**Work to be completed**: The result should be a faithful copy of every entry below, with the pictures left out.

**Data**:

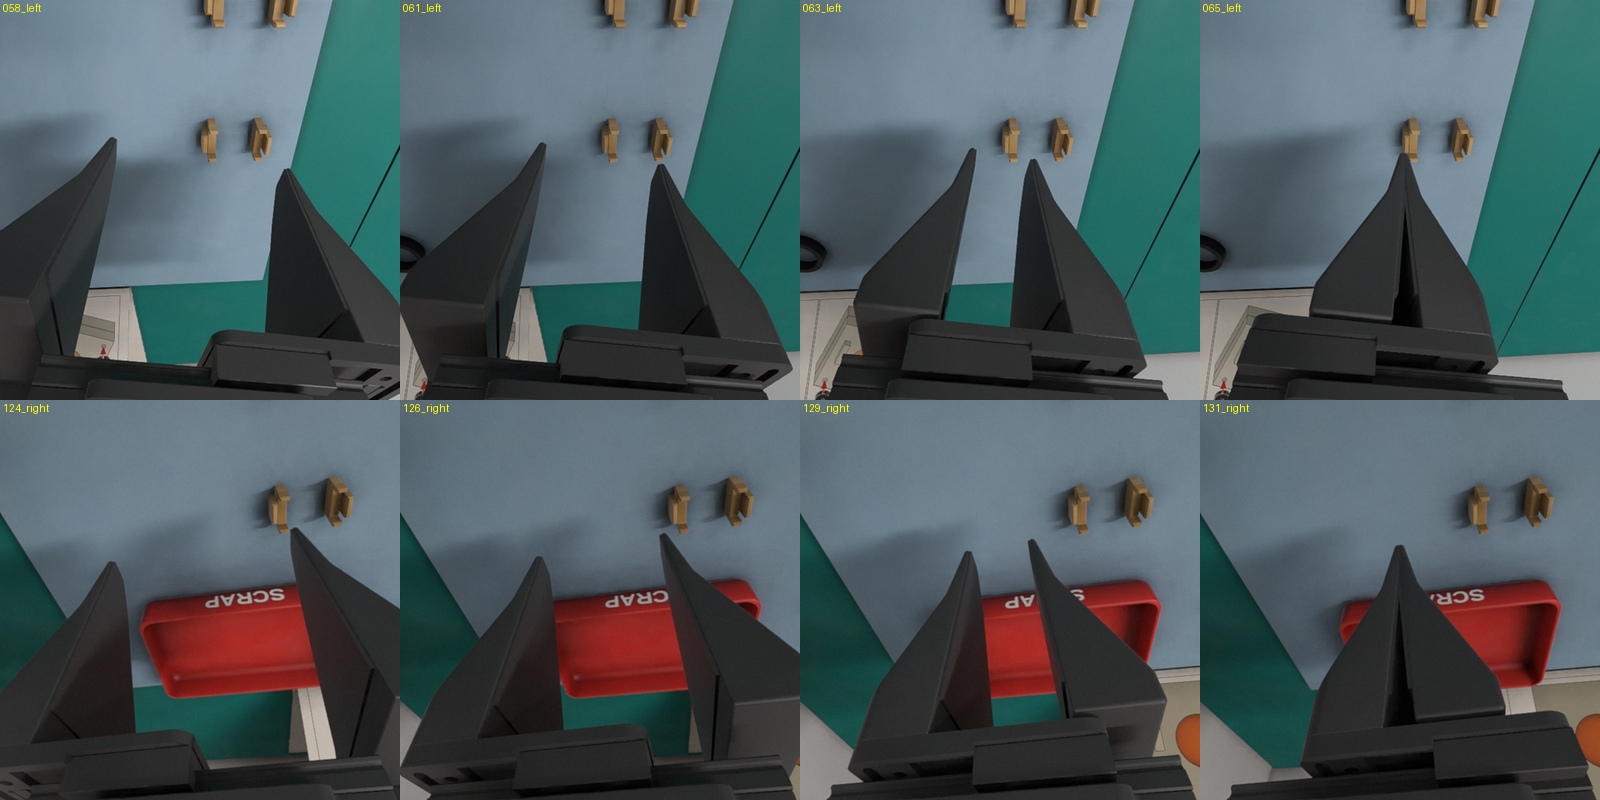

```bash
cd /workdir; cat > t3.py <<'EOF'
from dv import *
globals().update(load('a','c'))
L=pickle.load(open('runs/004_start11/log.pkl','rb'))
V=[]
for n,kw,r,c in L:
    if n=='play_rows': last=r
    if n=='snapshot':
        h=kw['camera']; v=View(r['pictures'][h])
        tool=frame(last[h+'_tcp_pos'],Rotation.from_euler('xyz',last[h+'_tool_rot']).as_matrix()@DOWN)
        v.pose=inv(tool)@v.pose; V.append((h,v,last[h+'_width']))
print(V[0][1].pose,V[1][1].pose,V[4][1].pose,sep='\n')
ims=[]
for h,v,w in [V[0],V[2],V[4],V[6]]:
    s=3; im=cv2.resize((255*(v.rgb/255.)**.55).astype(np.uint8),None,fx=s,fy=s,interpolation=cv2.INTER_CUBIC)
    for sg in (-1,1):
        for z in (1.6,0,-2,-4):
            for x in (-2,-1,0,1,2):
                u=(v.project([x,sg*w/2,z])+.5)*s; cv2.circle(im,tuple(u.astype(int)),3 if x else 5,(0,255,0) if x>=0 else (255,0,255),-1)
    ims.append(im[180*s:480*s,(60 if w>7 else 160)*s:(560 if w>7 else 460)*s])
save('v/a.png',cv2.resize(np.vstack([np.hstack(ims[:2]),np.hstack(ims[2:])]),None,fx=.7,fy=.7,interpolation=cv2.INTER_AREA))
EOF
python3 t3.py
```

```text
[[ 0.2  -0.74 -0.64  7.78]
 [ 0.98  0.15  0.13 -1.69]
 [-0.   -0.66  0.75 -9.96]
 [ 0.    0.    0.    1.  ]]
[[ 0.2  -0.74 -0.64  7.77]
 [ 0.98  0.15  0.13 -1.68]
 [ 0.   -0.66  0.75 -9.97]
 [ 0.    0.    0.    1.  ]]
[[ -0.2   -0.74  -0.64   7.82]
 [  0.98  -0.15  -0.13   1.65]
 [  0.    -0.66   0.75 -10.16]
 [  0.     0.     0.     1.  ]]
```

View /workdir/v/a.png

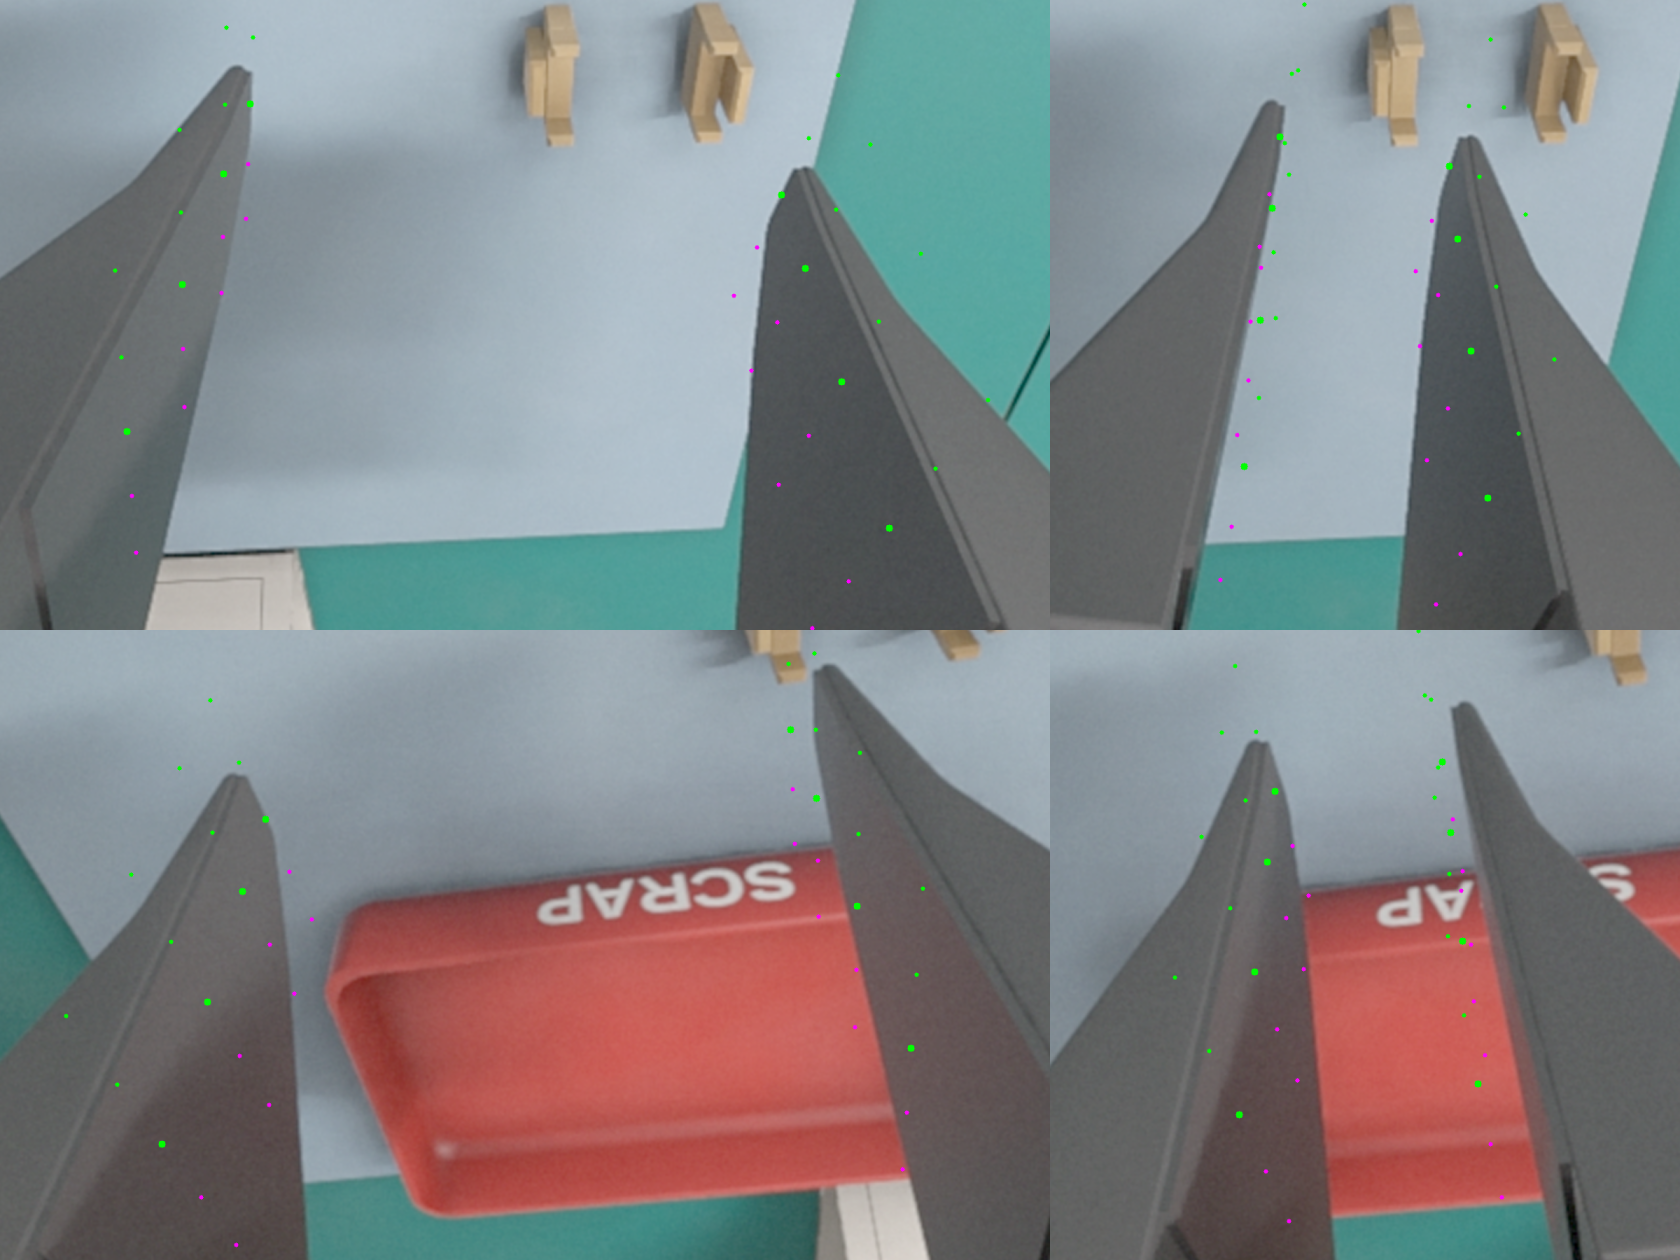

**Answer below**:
```bash
cd /workdir; cat > t3.py <<'EOF'
from dv import *
globals().update(load('a','c'))
L=pickle.load(open('runs/004_start11/log.pkl','rb'))
V=[]
for n,kw,r,c in L:
    if n=='play_rows': last=r
    if n=='snapshot':
        h=kw['camera']; v=View(r['pictures'][h])
        tool=frame(last[h+'_tcp_pos'],Rotation.from_euler('xyz',last[h+'_tool_rot']).as_matrix()@DOWN)
        v.pose=inv(tool)@v.pose; V.append((h,v,last[h+'_width']))
print(V[0][1].pose,V[1][1].pose,V[4][1].pose,sep='\n')
ims=[]
for h,v,w in [V[0],V[2],V[4],V[6]]:
    s=3; im=cv2.resize((255*(v.rgb/255.)**.55).astype(np.uint8),None,fx=s,fy=s,interpolation=cv2.INTER_CUBIC)
    for sg in (-1,1):
        for z in (1.6,0,-2,-4):
            for x in (-2,-1,0,1,2):
                u=(v.project([x,sg*w/2,z])+.5)*s; cv2.circle(im,tuple(u.astype(int)),3 if x else 5,(0,255,0) if x>=0 else (255,0,255),-1)
    ims.append(im[180*s:480*s,(60 if w>7 else 160)*s:(560 if w>7 else 460)*s])
save('v/a.png',cv2.resize(np.vstack([np.hstack(ims[:2]),np.hstack(ims[2:])]),None,fx=.7,fy=.7,interpolation=cv2.INTER_AREA))
EOF
python3 t3.py
```

```text
[[ 0.2  -0.74 -0.64  7.78]
 [ 0.98  0.15  0.13 -1.69]
 [-0.   -0.66  0.75 -9.96]
 [ 0.    0.    0.    1.  ]]
[[ 0.2  -0.74 -0.64  7.77]
 [ 0.98  0.15  0.13 -1.68]
 [ 0.   -0.66  0.75 -9.97]
 [ 0.    0.    0.    1.  ]]
[[ -0.2   -0.74  -0.64   7.82]
 [  0.98  -0.15  -0.13   1.65]
 [  0.    -0.66   0.75 -10.16]
 [  0.     0.     0.     1.  ]]
```

View /workdir/v/a.png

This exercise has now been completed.